Using repeated cross-sectional survey data, the paper examines effects of an Indian family planning programme on contraceptive use and related behaviours through conditional DiD within relevant states, finding higher usage and shifts in the method mix (modern vs. traditional; spacing vs. limiting).

Paper long abstract

This paper uses multiple waves of the Indian National Family Health Survey to evaluate the effects of a family planning programme on contraceptive use and related reproductive behaviours. Using two rounds of this nationally representative repeated cross-section microdata, the paper implements a conditional difference-in-differences design that compares changes in targeted areas to comparison areas, restricting the analysis to programme states so that treated and comparison units share a common policy and institutional context.

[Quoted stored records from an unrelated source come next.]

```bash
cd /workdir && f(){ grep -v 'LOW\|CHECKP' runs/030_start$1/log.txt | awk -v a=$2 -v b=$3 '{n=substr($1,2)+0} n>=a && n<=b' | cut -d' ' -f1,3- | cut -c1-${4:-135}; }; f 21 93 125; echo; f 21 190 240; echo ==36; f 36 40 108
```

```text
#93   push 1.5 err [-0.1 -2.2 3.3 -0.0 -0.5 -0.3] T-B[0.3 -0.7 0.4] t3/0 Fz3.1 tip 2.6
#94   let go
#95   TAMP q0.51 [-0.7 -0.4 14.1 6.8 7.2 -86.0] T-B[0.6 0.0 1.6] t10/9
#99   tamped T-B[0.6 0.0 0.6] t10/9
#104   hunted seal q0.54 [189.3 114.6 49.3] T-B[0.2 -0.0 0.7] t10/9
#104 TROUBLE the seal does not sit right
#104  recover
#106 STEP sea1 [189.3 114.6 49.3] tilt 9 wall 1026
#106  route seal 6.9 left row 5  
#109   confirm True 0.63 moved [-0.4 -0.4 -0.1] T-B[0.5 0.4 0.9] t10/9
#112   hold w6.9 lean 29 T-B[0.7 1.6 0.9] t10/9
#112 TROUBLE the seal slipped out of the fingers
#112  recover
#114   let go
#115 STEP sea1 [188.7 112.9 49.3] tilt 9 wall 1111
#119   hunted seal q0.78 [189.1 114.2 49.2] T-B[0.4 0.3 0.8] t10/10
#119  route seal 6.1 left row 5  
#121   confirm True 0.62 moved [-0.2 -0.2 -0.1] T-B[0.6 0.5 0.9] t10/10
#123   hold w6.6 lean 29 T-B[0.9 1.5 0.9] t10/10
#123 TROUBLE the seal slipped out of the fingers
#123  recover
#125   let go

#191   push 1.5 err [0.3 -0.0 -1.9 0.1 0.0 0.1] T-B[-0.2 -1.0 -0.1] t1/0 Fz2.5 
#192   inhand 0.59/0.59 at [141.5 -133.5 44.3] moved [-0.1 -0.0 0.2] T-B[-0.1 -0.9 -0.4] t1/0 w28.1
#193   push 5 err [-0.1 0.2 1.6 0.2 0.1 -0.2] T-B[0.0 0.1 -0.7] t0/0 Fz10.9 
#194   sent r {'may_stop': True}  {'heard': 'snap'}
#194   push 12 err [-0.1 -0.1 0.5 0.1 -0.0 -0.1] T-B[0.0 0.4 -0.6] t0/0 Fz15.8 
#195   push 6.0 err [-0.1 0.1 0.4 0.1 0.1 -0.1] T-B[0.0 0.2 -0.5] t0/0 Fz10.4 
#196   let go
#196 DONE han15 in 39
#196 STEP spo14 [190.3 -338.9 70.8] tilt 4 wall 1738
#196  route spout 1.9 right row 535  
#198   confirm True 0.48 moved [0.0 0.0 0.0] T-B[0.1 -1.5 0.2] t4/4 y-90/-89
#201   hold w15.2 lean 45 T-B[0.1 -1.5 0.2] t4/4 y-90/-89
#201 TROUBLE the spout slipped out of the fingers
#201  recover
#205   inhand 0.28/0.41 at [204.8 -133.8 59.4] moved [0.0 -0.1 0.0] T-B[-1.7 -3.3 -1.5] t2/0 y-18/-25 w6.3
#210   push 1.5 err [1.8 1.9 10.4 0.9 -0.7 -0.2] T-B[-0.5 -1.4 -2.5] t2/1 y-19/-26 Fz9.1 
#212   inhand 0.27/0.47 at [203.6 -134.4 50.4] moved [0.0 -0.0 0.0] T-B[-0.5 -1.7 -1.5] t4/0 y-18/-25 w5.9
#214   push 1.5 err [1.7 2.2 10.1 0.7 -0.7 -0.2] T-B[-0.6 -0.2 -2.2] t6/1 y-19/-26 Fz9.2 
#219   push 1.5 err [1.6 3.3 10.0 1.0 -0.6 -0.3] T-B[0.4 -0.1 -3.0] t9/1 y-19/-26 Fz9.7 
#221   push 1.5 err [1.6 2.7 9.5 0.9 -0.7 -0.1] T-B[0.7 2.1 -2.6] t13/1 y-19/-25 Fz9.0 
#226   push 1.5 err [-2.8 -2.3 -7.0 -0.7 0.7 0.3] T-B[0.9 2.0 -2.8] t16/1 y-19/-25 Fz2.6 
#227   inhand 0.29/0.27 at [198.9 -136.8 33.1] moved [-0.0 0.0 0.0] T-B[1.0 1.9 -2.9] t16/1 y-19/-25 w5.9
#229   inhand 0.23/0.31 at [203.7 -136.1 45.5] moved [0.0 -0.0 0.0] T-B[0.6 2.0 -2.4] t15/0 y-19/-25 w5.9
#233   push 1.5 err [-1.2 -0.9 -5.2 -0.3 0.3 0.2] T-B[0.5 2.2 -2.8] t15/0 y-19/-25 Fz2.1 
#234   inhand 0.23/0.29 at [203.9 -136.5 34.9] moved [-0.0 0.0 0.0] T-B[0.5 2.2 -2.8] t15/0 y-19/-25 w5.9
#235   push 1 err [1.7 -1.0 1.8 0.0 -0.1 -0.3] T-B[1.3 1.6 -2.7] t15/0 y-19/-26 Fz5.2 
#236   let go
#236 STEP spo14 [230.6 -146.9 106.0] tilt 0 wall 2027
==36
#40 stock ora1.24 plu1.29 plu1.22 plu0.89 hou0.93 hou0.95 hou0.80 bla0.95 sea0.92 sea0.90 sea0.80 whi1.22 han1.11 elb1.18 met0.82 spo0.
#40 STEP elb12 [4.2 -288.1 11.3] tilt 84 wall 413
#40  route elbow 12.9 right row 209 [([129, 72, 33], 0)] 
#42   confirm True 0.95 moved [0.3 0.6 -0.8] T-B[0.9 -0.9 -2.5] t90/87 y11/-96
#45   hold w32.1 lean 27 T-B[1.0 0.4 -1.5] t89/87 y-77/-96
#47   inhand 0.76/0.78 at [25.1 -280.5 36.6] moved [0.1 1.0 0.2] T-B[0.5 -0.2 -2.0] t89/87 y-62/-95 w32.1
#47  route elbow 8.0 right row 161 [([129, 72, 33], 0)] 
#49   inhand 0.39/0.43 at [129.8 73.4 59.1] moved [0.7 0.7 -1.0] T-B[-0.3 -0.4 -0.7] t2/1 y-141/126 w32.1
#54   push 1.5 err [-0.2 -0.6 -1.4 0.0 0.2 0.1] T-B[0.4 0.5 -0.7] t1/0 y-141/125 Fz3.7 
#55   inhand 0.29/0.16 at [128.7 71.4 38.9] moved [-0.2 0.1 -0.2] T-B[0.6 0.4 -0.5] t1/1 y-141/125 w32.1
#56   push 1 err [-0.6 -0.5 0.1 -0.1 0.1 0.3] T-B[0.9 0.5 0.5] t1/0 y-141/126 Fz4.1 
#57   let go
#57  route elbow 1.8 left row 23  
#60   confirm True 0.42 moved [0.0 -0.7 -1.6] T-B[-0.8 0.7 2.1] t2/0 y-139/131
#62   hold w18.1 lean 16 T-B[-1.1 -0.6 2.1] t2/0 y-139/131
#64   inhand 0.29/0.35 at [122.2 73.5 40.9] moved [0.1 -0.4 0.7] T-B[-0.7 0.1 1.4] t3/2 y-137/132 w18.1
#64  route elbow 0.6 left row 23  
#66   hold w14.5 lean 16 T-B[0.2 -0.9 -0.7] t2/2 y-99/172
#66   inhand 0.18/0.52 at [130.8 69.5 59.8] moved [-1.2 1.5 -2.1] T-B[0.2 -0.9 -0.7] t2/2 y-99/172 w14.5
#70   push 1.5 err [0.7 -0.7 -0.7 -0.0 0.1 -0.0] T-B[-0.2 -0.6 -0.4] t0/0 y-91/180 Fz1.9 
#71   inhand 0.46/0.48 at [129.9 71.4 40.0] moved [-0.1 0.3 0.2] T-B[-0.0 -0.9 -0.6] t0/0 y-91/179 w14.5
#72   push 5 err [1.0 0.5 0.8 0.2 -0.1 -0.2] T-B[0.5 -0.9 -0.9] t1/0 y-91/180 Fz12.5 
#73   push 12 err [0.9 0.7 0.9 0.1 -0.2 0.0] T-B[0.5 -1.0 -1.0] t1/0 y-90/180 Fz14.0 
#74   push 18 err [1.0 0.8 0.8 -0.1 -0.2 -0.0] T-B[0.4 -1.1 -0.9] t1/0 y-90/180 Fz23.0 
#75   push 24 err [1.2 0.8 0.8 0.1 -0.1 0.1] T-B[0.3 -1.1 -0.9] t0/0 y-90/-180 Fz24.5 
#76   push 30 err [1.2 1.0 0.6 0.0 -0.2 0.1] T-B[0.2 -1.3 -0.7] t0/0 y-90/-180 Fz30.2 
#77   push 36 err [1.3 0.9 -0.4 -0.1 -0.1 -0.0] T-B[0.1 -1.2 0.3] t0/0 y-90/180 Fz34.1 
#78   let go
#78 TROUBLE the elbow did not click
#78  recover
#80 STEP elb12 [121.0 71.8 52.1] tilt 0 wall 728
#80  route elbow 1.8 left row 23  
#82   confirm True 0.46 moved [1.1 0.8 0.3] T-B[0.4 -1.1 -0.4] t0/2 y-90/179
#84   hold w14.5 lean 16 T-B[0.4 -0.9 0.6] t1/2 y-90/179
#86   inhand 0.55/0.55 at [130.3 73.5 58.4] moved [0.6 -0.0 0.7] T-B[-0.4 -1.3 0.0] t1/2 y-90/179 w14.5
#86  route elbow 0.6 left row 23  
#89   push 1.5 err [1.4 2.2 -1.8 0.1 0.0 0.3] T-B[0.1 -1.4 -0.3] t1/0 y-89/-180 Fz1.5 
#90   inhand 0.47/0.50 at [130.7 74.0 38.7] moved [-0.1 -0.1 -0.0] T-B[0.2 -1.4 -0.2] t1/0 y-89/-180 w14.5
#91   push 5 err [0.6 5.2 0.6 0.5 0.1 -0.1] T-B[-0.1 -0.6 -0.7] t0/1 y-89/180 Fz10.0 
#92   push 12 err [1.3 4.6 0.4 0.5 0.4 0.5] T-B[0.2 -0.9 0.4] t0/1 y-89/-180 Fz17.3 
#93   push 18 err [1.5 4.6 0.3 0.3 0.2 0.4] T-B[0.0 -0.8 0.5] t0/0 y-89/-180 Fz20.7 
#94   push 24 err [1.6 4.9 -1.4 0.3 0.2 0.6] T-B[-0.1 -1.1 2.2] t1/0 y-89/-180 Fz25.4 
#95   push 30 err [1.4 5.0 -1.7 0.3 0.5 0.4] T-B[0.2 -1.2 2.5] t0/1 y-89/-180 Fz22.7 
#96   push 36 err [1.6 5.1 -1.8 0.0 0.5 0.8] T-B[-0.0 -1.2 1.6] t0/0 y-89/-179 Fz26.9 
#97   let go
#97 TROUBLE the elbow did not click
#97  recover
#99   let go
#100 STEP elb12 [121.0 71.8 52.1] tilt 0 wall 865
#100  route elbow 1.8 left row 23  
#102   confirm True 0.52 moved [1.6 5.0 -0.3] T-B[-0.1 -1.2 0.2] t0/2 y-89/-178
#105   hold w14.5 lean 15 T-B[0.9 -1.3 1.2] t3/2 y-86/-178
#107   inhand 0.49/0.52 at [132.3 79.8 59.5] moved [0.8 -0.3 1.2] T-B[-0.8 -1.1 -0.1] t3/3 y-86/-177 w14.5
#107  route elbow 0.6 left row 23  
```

The conditional specification relaxes the standard parallel-trends assumption by allowing outcome trends to vary with the baseline fertility and contraceptive usage practices; the programme effect is therefore identified conditional on these pre-existing differences between the treatment and control groups. The main specifications include area-wise fixed effects and standard errors clustered at the level of treatment. The paper also presents robustness checks which consider alternative ways of conditioning on baseline fertility, placebo outcomes, and reweighting approaches. The paper estimates the effects of the programme on both overall contraceptive use and method composition, distinguishing modern and traditional methods as well as spacing and limiting behaviours. Accordingly, it finds an increase in overall contraceptive use, accompanied by shifts in the method mix, underscoring the importance of assessing not only adoption but also the composition of contraceptive behaviour in programme evaluations.